This article is Day #24 in a series called 31 Days of Windows 8.  Each of the articles in this series will be published for both HTML5/JS and XAML/C#. You can find additional resources, downloads, and source code on our website.

Today, we are taking a look another one of the sensors we might find in a Windows 8 device: the Light Sensor.  With the Light Sensor, we can determine the brightness of the light around the user’s machine, and help to accommodate things like contrast, brightness, and other values that would make our app easier to read in high and low light.
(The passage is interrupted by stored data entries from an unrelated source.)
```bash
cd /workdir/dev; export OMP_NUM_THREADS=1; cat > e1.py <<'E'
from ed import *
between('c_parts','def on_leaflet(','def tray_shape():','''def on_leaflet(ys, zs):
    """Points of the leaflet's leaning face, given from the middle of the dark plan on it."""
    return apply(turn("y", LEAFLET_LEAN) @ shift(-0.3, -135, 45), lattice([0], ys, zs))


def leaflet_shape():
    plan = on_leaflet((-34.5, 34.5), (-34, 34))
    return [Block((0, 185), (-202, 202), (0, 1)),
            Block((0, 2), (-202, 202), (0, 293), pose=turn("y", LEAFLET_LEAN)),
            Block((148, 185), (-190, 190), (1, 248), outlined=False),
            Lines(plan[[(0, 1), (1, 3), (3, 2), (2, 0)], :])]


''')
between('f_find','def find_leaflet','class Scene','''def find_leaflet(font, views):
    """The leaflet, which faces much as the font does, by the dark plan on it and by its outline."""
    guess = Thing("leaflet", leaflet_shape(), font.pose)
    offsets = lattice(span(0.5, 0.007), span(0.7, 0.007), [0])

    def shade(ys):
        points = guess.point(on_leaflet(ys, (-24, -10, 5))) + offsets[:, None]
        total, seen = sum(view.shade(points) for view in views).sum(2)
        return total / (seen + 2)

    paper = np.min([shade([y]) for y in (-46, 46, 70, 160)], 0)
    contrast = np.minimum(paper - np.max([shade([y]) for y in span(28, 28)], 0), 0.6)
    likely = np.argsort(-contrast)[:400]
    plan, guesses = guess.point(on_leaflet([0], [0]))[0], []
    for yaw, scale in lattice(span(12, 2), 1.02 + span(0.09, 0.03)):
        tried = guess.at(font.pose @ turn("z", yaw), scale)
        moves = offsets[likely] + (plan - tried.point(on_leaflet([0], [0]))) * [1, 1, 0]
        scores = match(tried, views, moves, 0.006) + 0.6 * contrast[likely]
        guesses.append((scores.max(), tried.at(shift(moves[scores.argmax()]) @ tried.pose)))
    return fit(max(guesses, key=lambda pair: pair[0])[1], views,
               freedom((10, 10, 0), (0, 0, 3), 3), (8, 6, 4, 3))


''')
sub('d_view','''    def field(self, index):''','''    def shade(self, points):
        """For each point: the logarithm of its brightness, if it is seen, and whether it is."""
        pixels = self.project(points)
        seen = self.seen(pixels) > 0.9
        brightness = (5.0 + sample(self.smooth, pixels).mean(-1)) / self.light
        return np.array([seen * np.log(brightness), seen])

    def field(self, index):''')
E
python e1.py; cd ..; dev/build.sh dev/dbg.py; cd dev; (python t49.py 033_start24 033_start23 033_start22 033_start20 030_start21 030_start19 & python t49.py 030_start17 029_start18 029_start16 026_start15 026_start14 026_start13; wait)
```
I’ve put together yet another horribly produced video to show you how a light sensor works, and what kinds of values we can expect:

To make this application work, we’re going to follow a very similar pattern to the one we used yesterday for the Compass sensor. 

• Initialize the Light Sensor.
• If it’s available, create a ReadingChanged event handler.
• In the event handler, grab the data from the sensor and write it to the screen.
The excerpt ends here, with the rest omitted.